Resumen de Development of polymeric nanocomposites with enhanced distribution of catalytically active or bactericide nanoparticles
This PhD thesis is an interdisciplinary work aimed at obtaining new nanocomposites synthesized from functional ion-exchange polymeric materials modified with nanoparticles (NPs) of different composition.
The development of nanomaterials is of great current interest because of their special properties that differ from those of matter on a macroscopic scale and can result in technological advantages. However, there is some concern about the toxicity of those materials.

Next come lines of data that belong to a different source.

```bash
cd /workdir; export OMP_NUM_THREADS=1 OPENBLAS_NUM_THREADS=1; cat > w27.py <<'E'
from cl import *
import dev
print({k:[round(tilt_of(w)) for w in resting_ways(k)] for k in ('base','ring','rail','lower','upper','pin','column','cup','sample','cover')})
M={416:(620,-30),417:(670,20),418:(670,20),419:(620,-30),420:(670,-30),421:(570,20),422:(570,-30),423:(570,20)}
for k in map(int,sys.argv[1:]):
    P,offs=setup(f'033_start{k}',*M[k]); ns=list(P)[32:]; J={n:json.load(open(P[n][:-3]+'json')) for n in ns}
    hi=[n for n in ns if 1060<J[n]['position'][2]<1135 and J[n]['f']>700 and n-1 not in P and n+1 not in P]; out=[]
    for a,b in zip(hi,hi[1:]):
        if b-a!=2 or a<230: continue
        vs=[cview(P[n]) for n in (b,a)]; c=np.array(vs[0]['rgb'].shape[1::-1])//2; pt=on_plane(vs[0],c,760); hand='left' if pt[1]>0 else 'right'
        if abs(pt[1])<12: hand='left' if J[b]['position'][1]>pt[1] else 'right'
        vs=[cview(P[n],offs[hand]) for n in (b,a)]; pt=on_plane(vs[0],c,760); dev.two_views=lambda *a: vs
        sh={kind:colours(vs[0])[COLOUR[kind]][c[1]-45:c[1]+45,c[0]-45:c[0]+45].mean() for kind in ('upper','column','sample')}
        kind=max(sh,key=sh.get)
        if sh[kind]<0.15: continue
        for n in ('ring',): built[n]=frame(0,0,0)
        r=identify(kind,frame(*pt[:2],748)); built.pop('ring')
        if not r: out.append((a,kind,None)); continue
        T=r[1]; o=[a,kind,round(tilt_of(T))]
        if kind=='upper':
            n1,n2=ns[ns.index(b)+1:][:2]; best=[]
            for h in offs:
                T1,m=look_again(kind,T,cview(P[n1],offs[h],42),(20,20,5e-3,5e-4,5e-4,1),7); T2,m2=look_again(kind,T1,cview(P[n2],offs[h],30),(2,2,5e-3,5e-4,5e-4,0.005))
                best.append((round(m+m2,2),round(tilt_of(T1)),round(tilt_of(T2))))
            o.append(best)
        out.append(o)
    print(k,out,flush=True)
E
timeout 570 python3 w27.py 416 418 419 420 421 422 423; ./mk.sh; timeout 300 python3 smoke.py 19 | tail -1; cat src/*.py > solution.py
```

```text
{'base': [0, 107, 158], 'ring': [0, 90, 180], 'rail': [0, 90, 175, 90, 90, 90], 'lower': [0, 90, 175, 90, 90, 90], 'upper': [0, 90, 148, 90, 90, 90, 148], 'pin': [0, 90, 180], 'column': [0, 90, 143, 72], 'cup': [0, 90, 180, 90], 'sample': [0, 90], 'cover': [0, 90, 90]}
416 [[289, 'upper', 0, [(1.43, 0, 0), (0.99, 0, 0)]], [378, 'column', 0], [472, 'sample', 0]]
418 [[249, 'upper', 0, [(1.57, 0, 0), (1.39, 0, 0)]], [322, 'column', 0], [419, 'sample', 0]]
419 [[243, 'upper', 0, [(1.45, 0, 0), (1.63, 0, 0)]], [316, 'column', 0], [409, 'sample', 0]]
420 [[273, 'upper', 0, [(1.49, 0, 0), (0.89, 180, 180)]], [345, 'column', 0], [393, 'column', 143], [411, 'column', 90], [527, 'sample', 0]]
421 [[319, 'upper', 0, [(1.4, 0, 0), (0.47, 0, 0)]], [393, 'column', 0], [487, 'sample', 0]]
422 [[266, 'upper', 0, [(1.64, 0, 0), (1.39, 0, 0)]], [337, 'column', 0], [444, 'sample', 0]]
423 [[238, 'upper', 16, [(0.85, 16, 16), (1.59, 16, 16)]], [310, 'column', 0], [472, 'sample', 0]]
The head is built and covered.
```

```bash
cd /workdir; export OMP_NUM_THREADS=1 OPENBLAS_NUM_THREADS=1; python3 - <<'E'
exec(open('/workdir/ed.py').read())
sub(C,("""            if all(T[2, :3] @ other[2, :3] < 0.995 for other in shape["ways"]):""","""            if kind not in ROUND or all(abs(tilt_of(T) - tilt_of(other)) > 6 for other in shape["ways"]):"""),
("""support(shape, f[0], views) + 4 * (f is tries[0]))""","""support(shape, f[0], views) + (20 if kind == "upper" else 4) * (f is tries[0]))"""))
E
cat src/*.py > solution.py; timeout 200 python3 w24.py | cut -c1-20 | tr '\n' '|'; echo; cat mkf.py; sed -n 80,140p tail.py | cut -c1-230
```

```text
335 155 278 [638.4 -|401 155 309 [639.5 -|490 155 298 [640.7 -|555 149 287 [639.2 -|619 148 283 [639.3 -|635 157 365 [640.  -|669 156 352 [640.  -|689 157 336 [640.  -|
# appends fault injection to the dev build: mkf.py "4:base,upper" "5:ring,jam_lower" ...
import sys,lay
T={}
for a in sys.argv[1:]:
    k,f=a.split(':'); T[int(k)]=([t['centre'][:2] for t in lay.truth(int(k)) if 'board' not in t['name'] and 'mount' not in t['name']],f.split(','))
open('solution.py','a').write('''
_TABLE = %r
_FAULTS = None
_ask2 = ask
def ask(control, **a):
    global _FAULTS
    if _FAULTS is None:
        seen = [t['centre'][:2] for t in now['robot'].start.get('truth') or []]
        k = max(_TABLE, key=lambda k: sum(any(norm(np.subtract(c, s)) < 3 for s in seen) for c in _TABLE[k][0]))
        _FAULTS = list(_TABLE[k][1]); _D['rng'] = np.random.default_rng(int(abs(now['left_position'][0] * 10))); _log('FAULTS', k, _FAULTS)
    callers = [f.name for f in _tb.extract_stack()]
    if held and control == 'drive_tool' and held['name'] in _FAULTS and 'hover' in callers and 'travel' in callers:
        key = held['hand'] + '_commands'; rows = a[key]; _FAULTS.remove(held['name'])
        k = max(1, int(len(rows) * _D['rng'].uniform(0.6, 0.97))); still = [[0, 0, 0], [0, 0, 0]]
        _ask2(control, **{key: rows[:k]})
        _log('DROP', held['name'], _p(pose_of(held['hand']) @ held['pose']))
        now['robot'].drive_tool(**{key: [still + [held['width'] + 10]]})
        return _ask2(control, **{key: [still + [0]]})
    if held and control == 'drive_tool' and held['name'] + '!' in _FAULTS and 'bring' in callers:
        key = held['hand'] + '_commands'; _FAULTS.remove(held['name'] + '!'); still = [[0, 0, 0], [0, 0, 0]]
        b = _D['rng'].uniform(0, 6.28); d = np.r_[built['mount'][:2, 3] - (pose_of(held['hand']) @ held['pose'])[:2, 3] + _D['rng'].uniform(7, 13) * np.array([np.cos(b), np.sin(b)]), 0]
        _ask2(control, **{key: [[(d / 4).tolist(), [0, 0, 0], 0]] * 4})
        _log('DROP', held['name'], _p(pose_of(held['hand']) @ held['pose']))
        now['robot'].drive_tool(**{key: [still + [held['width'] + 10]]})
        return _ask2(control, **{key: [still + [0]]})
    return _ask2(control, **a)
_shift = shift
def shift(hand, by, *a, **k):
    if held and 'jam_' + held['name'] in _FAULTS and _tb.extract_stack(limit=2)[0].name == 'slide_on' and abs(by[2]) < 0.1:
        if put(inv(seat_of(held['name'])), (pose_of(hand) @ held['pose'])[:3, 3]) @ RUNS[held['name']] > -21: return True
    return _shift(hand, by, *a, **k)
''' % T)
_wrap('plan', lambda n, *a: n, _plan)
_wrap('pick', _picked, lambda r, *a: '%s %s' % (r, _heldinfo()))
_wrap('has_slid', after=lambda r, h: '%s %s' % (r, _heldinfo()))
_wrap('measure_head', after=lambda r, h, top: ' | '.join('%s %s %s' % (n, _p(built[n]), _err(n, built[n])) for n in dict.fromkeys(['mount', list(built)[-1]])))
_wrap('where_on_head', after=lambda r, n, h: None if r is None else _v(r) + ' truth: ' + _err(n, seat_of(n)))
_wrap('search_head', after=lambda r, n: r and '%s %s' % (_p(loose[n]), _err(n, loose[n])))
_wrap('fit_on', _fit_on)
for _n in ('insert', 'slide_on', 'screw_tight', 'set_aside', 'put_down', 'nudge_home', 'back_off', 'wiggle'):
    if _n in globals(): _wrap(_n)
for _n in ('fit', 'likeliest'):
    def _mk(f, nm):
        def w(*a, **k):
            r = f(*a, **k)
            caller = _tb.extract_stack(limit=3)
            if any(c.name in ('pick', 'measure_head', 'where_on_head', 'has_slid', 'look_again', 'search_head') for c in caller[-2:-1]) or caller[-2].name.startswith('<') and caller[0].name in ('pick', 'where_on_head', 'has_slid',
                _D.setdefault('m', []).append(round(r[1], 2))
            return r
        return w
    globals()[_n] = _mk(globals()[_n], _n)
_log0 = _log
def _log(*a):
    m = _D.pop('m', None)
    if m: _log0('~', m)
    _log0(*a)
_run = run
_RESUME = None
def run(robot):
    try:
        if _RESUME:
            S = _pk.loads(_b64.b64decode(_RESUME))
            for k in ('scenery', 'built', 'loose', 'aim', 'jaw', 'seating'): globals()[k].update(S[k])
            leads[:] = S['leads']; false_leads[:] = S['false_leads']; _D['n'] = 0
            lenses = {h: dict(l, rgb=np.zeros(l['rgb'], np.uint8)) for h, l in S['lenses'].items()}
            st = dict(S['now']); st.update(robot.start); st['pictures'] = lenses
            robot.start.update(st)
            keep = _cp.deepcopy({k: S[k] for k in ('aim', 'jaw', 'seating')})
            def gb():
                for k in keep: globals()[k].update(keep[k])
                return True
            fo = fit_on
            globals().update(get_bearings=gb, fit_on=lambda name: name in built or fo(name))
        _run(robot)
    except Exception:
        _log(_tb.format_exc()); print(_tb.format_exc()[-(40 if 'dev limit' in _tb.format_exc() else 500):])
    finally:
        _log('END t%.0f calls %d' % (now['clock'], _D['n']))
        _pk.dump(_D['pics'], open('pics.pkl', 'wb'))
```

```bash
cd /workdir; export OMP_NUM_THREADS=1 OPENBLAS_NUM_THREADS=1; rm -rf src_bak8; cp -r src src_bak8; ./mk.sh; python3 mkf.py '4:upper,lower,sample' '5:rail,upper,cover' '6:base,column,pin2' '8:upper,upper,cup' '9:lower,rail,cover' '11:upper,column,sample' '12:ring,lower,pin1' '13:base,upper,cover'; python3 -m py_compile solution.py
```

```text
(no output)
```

Therefore, in this work we have developed a new method for the manufacture of nanomaterials with two levels of safety: the NPs stabilization in the polymer matrix and their magnetic retention. The Intermatrix Synthesis (IMS), method developed in this work, controls the growth and stabilization of the NPs. It also allows obtaining mono-or bicomponent NPs with core-shell structure. The core component of these structures can be an economic material and/or a material with some additional property of interest (e.g., magnetism). The core is coated with a specific functional material for the corresponding application of interest. Also, the magnetic core allows the recovery of the NPs which could be leached, for example, from a disinfection treatment and, thus, avoiding the possible toxicity from the NPs. Similarly, the recovery of NCs with catalytic properties in order to reuse them in successive catalytic cycles can also take place.
Thus, in this work the IMS technique has been optimized for obtaining monocomponent NPs (Ag, Co, Pd or Fe3O4) and bicomponent core-shell NPs (Ag@Co, Ag@Fe3O4 or Pd @Co) stabilized in polymeric matrices of various physical types (films, fibres and resins) containing different functional groups (sulfonic, carboxylic or ammonium salts).
Furthermore, we have characterized the different nanocomposites to evaluate their properties. Microscopic techniques (e.g., SEM and TEM) provide information about the size and location of the NPs within the material. Other techniques (e.g., ICP-AES, XRD, XANES or SQUID) have yielded information on the composition and magnetic properties of NPs and nanocomposites. The distribution of the NPs, concentrated on the surface of the matrix, is due to the Donnan-exclusion effect and some other various parameters optimized regarding the synthesis and polymer characteristics. Thus, the NPs are maximally accessible to the species involved in the application of interest. On one hand, the catalytic activity of Pd- and Pd@Co-based nanocomposites for the reaction of Suzuki cross-coupling has been shown and optimized. Also, the application of Ag and magnetic core-based nanocomposites as antibacterial agents for water treatment has been studied obtaining successful results.
All in all, we believe this work provides and consolidates knowledge of interest related to polymer-metal nanocomposite materials and the evaluation of their applications.